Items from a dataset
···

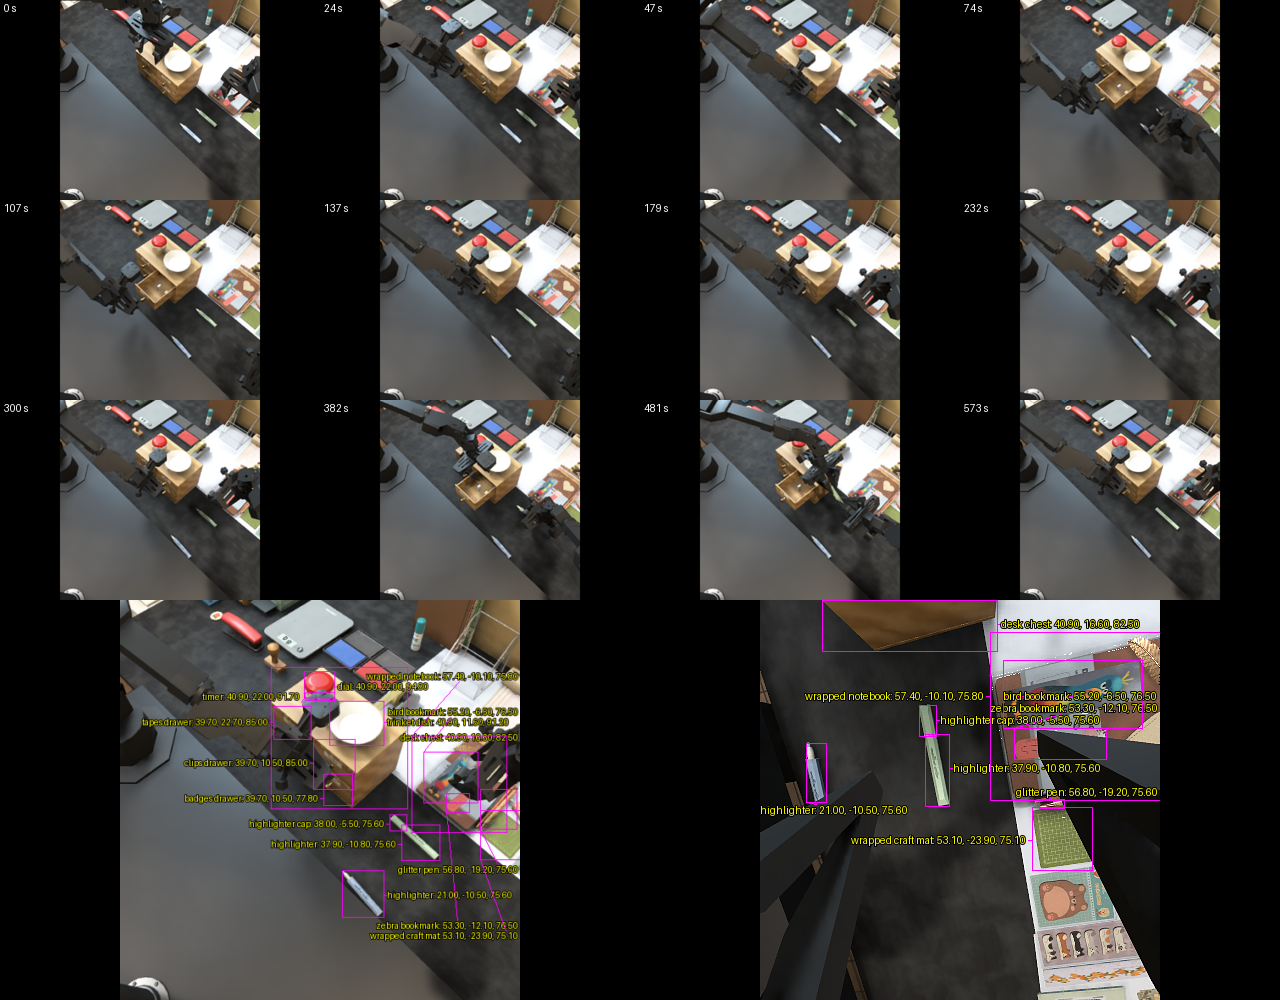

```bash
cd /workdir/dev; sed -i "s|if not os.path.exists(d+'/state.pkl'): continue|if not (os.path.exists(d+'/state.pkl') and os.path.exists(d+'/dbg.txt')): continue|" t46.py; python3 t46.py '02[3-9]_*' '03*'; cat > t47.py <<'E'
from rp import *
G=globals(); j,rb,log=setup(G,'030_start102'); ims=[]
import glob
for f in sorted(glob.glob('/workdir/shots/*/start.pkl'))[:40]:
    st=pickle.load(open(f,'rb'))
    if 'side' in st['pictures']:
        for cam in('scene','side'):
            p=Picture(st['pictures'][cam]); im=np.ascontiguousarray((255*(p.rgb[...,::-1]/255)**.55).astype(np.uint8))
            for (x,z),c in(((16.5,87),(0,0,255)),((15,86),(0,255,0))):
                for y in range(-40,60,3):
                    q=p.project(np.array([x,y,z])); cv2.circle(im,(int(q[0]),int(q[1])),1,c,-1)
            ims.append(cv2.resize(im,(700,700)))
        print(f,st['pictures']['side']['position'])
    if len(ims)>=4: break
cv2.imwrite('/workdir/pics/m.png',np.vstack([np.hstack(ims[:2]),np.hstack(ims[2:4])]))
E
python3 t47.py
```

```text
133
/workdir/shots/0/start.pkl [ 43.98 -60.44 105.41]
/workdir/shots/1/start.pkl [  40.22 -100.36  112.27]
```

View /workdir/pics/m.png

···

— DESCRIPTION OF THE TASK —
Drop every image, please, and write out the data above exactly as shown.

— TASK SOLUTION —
```bash
cd /workdir/dev; sed -i "s|if not os.path.exists(d+'/state.pkl'): continue|if not (os.path.exists(d+'/state.pkl') and os.path.exists(d+'/dbg.txt')): continue|" t46.py; python3 t46.py '02[3-9]_*' '03*'; cat > t47.py <<'E'
from rp import *
G=globals(); j,rb,log=setup(G,'030_start102'); ims=[]
import glob
for f in sorted(glob.glob('/workdir/shots/*/start.pkl'))[:40]:
    st=pickle.load(open(f,'rb'))
    if 'side' in st['pictures']:
        for cam in('scene','side'):
            p=Picture(st['pictures'][cam]); im=np.ascontiguousarray((255*(p.rgb[...,::-1]/255)**.55).astype(np.uint8))
            for (x,z),c in(((16.5,87),(0,0,255)),((15,86),(0,255,0))):
                for y in range(-40,60,3):
                    q=p.project(np.array([x,y,z])); cv2.circle(im,(int(q[0]),int(q[1])),1,c,-1)
            ims.append(cv2.resize(im,(700,700)))
        print(f,st['pictures']['side']['position'])
    if len(ims)>=4: break
cv2.imwrite('/workdir/pics/m.png',np.vstack([np.hstack(ims[:2]),np.hstack(ims[2:4])]))
E
python3 t47.py
```

```text
133
/workdir/shots/0/start.pkl [ 43.98 -60.44 105.41]
/workdir/shots/1/start.pkl [  40.22 -100.36  112.27]
```

View /workdir/pics/m.png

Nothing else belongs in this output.